A look back at the life of an unforgettable European
Bronislaw Geremek was born on 6 March 1932 in Warsaw to a Jewish family. He knew life in the ghetto of Warsaw and witnessed at the young age of 11 his father’s deportation to Auschwitz where he was eventually killed.
After this painful period, he joined the University of Warsaw where he began studying history. Geremek managed to wend his way to studying in France at the end of 1950s and at the beginning of 1960s found himself attending the Ecole Pratique des Hautes Etudes in Paris. Among other things he was the director of the Centre of Polish Civilization at the Sorbonne. He presented his doctoral thesis in 1972 about the Parisian eccentrics in the XIV and XV century and thereafter became professor of history at the University of Warsaw and a specialist of the European civilization in the Middle Age. He taught from 1965 until 1980. He also loved to teach at the College of Europe in Bruges and Natolin, but this came much later in his life.
Historian, but above all politician and fine negotiator, Bronislaw Geremek was at the forefront of recent Polish history. In 1950 he was member of the Polish Unified Labour Party, the only political party allowed at that point in time; he left their ranks in 1968 during the anti-Semitic purges and during the so-called Spring of Prague. He returned to politics only in 1980 with the participation in the Committee of Defence of the workers during the strike of the shipyards of Gdansk. He was a cosignatory of the agreements of Gdansk between the intellectuals and the workers, which served as a fundament of the Solidarnosc trade union, as he became Lech Walesa’s special advisor. As a victim of the communist repression, he was imprisoned in 1981 for two and half years. It was in 1989, during the Round Table between the Party and the opposition that he participated actively in the transition of his country towards democracy.
Statesman, freedom lover and convinced European, Bronislaw Geremek will remain in our memories as a devoted public servant.

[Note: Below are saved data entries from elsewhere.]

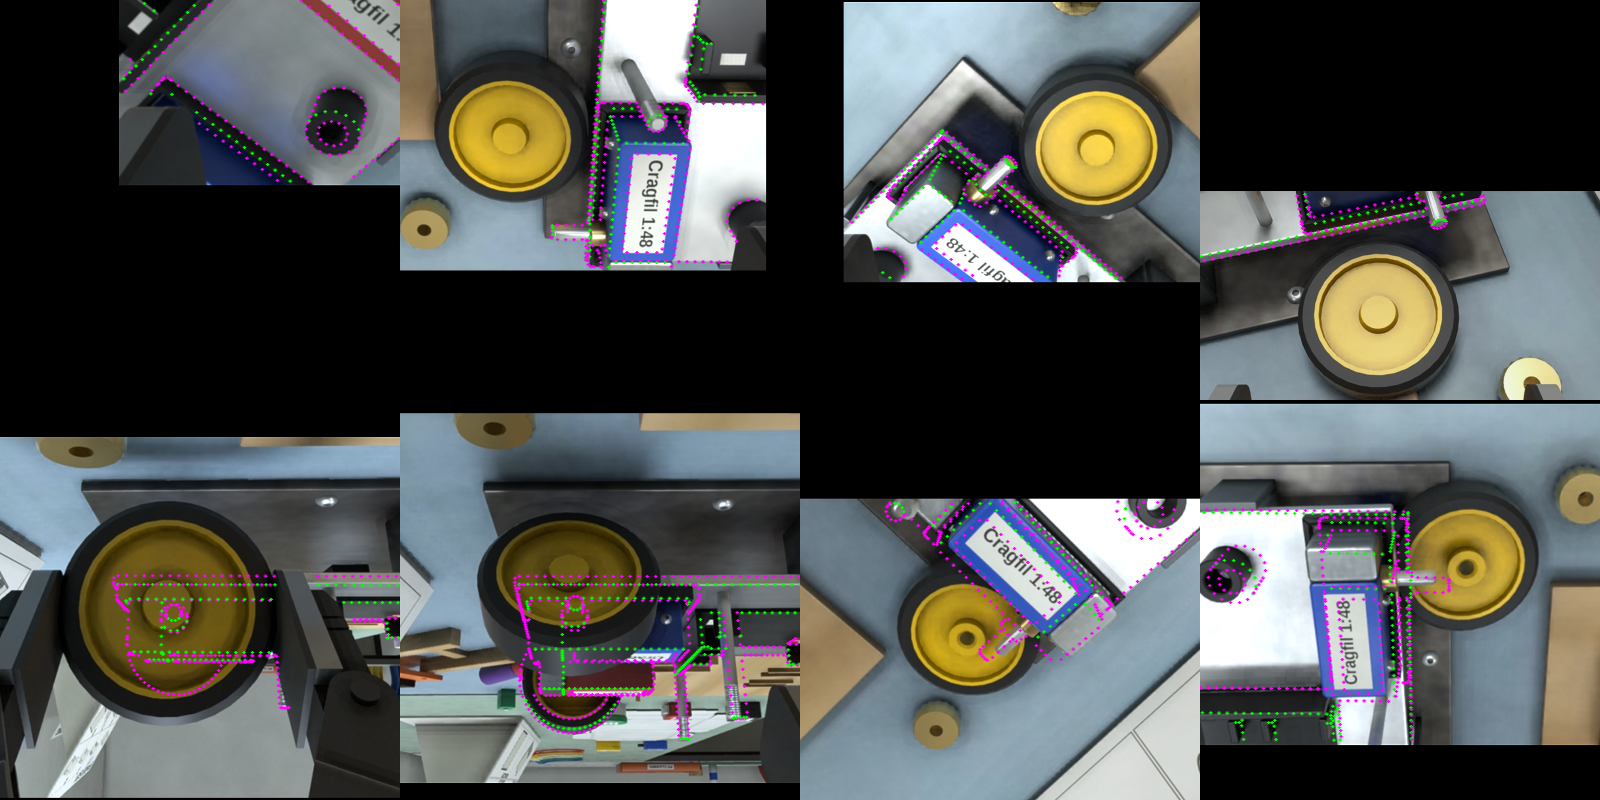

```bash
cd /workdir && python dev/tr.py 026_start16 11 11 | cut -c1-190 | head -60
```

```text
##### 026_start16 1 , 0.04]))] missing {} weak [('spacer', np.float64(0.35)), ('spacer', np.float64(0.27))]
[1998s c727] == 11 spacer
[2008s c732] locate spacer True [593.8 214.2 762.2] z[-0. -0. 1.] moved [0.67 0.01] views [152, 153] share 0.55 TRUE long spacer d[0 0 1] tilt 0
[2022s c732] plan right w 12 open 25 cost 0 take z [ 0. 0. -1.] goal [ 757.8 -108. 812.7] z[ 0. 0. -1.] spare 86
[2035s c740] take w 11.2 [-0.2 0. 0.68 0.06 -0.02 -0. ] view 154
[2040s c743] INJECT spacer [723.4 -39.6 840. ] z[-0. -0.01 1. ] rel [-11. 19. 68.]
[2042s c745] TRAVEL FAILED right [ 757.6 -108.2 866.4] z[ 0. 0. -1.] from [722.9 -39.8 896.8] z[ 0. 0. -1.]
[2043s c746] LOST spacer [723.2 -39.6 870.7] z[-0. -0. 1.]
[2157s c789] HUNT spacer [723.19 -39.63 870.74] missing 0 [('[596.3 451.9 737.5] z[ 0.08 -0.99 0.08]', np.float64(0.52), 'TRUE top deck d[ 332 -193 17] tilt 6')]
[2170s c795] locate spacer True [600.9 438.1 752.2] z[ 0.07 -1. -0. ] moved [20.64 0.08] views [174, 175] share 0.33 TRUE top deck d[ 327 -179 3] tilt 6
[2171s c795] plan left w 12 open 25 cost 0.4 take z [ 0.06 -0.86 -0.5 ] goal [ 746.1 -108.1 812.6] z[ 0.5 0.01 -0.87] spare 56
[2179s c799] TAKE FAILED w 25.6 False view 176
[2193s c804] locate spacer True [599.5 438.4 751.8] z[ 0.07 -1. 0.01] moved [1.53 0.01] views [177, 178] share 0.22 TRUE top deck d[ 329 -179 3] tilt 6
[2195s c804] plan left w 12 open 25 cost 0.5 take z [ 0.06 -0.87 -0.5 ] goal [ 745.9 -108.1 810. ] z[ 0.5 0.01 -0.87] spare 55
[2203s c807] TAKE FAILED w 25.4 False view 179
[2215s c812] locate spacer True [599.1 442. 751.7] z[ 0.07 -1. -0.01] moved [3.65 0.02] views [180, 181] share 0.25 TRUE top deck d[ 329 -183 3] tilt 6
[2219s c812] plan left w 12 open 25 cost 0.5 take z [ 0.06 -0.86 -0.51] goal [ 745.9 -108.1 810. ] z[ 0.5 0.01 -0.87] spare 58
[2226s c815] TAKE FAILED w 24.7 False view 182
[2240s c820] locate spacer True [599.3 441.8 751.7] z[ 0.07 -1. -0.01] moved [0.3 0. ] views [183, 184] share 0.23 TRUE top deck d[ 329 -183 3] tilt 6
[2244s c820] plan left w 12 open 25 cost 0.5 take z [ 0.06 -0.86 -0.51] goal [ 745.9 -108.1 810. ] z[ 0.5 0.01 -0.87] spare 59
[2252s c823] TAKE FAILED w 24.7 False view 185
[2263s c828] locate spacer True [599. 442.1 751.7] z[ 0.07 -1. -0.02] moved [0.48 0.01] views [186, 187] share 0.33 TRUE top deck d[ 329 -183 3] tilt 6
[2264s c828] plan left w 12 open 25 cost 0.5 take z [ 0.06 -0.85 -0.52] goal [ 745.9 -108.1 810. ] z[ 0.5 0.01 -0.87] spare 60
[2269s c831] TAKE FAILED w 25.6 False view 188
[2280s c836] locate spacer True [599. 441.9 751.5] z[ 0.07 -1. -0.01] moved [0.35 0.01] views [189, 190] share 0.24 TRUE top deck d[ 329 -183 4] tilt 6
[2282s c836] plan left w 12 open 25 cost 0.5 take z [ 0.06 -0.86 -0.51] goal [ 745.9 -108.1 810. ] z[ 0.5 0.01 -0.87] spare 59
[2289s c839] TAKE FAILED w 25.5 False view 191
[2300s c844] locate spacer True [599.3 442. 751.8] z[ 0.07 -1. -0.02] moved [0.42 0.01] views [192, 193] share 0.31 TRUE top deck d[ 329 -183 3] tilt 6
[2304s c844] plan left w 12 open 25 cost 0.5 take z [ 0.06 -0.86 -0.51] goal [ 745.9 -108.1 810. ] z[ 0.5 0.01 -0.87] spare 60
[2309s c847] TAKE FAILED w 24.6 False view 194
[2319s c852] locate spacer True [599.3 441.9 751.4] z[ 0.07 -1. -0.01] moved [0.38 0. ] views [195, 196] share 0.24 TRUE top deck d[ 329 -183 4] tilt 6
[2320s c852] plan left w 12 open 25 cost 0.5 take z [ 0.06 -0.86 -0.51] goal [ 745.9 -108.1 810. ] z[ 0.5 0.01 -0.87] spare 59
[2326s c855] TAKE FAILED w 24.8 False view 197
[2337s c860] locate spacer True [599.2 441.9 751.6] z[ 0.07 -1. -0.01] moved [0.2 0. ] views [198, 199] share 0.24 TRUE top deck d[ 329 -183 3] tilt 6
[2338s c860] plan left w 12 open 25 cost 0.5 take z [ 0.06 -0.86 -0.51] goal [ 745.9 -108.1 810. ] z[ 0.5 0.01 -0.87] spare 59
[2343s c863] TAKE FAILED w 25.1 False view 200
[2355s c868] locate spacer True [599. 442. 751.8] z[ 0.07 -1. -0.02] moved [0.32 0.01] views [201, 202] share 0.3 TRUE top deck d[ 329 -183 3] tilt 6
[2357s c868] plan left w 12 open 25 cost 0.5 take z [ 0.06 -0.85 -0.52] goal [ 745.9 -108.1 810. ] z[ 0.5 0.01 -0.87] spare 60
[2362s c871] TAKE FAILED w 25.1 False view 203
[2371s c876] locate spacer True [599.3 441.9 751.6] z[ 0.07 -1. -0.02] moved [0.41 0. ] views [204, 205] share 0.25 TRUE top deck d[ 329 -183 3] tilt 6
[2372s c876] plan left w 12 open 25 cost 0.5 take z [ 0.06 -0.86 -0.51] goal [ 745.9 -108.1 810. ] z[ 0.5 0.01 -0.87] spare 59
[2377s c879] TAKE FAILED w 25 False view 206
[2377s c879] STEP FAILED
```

The same year, Geremek was elected as deputy and occupied the offices of President of the Committee on Foreign Affairs in the Polish Assembly. In 1997, he was appointed Foreign Secretary and worked during three years on the question of membership for his country in the European Union. It is under the colours of the party which he founded in 2001, Unia Wolnosci - Partia Demokratyczna (Union of Liberties - Democratic Party) that he was elected as Member of the European Parliament in 2004 in the first European election of the newly enlarged EU with his home country Poland as equal member.
However, he failed to become President of the European Parliament in front of Josep Borell, despite collecting more votes than the number of MEPs of the two parliamentary groups that supported him: the European Greens and the liberals ALDE.
We shall also remember the fight he waged against the Polish lustration law imposed by the Kaczyński twins in 2007, never backing down, even as threats that he would be discharged of his post as Member of the European Parliament spell forth. The European Parliament supported him ardently in his cause. Some months later, the Polish Constitutional Court announced the illegality of the measure.
Awarded numerous distinctions throughout his life, such as the International Price Charlemagne for his commitment to the European unification, he was also made, in France, Officer of the Legion of Honour and Commander of the National Order of Merit.
He was also, among other things, President of the Organisation for Security and Cooperation in Europe. Geremek also presided as president of the Jean Monnet Foundation for Europe as well as the Foundation in 2002 of the College of Europe in Natolin near Warsaw.
The most European of Poles
Diplomat, freedom lover and convinced European, Bronislaw Geremek will remain in our memories as a committed man. He is doubtless the most European Pole to grace our memory. He merits this honor because of his personal history, his deeds and his words. We remember his statements on the occasion of the event États Généraux de l’Europe less than a month ago on June 21st in Lyon where he had presented with a lot of vigour his affiliation with the European Union alongside the President of the Italian Republic, Giorgio Napolitano. Geremek had explained that the European Union represented for him a chance as a citizen of a former country of the Eastern bloc. He had reminded us all of the importance of the four basic freedoms, especially the free movement of people: “this tremendous capacity to cross the borders” which was unthinkable some 20 years ago in Poland.
Bronislaw Geremek will remain a monument for Poland and for Europe, for transmission of the values of peace and the respect for the rule of law, for his enduring humanity, for his fight to obtain pluralism and civil liberties. The work of his life is the one of democracy and a united Europe - as such, the Young European Federalists will miss him and carry on in his spirit.